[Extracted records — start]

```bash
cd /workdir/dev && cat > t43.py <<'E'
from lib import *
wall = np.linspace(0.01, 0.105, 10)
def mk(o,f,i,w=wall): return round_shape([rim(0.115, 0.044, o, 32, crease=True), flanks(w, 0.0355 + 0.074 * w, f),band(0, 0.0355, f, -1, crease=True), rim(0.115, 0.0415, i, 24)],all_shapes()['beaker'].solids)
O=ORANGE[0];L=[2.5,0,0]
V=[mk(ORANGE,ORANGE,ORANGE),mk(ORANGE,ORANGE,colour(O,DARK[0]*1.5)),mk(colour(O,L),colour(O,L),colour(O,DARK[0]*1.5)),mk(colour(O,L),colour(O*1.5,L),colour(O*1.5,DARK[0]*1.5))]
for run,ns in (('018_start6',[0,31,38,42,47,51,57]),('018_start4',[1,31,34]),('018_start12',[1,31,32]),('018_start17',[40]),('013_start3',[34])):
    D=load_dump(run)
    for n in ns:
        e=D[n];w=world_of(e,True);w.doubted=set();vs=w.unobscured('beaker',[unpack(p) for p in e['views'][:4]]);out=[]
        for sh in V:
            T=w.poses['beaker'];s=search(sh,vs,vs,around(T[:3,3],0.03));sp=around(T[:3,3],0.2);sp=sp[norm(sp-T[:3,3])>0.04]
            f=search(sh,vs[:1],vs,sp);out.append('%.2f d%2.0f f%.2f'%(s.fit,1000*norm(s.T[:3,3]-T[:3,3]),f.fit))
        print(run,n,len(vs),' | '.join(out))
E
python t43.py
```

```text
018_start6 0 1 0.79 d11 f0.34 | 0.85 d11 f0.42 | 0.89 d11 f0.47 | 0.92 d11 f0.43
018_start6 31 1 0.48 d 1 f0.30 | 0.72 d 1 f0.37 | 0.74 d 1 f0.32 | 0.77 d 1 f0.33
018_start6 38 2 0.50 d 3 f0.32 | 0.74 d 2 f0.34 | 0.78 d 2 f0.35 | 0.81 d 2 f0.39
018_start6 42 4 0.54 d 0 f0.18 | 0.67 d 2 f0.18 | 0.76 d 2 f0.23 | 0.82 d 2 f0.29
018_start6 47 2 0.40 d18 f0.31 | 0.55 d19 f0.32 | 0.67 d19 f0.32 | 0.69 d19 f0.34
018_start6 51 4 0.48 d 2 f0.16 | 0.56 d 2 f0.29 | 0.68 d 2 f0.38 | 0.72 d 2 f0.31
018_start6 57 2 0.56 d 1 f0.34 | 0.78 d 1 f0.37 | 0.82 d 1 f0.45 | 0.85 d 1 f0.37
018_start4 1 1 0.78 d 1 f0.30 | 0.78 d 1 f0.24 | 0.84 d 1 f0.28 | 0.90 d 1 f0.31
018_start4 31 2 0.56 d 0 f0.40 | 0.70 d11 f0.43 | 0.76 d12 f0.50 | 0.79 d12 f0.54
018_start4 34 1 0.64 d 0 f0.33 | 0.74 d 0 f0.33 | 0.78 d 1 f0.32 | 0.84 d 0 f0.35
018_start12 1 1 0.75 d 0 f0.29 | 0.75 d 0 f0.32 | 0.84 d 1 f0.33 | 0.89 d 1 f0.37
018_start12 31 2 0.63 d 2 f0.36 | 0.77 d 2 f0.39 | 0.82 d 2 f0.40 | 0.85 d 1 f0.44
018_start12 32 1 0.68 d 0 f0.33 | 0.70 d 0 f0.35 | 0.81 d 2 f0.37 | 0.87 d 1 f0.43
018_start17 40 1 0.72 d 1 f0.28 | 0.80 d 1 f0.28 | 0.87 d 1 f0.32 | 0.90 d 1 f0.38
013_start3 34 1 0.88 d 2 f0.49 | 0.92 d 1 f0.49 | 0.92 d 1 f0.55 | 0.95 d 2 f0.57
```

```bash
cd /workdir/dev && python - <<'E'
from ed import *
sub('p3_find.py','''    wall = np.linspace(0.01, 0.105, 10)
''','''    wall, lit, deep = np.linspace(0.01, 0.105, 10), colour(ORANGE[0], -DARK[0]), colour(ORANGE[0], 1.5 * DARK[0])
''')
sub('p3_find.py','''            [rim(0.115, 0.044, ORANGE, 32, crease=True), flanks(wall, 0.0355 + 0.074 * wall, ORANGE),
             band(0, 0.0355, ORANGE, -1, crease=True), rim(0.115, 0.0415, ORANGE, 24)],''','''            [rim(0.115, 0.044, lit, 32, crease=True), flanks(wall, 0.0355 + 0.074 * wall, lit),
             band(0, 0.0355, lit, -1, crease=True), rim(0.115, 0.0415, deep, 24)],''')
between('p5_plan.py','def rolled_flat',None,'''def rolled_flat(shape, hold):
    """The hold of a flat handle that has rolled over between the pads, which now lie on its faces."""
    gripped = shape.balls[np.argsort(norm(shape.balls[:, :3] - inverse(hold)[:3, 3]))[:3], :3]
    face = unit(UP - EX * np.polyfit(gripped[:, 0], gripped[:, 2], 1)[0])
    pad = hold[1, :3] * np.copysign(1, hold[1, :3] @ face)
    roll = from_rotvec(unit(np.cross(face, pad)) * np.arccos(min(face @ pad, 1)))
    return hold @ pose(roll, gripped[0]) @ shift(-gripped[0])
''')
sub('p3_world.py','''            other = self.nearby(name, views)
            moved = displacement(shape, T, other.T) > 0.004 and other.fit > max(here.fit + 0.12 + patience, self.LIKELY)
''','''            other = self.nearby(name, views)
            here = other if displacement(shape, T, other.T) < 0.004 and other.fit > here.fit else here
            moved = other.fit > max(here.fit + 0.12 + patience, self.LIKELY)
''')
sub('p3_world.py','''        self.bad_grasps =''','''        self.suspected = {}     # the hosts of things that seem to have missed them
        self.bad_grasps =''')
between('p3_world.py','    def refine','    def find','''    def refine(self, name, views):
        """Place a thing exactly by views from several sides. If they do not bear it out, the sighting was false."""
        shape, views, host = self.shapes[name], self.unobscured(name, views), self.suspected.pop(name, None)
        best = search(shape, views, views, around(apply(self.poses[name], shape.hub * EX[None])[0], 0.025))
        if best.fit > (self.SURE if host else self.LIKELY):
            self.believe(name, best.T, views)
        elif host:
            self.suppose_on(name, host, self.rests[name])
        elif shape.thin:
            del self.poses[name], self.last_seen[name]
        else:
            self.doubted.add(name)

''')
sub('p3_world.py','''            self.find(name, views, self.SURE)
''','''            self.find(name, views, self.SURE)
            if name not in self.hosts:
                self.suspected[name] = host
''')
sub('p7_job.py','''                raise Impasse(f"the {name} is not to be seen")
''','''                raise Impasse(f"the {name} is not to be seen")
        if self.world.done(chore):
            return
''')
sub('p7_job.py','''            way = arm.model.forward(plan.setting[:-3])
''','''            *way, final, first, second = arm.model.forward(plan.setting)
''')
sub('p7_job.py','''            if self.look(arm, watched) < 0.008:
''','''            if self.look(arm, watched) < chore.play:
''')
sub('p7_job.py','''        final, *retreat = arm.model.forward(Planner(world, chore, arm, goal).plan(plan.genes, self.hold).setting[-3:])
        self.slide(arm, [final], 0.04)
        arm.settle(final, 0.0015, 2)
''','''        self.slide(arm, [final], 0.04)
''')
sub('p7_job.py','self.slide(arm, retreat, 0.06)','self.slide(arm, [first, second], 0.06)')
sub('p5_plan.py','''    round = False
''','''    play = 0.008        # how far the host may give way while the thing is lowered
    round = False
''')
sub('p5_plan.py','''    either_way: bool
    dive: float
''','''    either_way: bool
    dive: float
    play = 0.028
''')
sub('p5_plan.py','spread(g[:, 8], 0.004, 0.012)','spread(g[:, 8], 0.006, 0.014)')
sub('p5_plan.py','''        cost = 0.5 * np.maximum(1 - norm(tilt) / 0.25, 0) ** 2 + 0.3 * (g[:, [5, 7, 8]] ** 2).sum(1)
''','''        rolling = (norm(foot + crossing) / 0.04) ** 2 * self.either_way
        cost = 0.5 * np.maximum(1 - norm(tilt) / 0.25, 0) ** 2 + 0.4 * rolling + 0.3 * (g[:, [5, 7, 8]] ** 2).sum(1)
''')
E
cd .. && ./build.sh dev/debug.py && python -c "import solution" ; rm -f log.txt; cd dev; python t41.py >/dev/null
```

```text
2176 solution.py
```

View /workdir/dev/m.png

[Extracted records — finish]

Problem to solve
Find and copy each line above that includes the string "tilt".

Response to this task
sub('p5_plan.py','''        cost = 0.5 * np.maximum(1 - norm(tilt) / 0.25, 0) ** 2 + 0.3 * (g[:, [5, 7, 8]] ** 2).sum(1)
        cost = 0.5 * np.maximum(1 - norm(tilt) / 0.25, 0) ** 2 + 0.4 * rolling + 0.3 * (g[:, [5, 7, 8]] ** 2).sum(1)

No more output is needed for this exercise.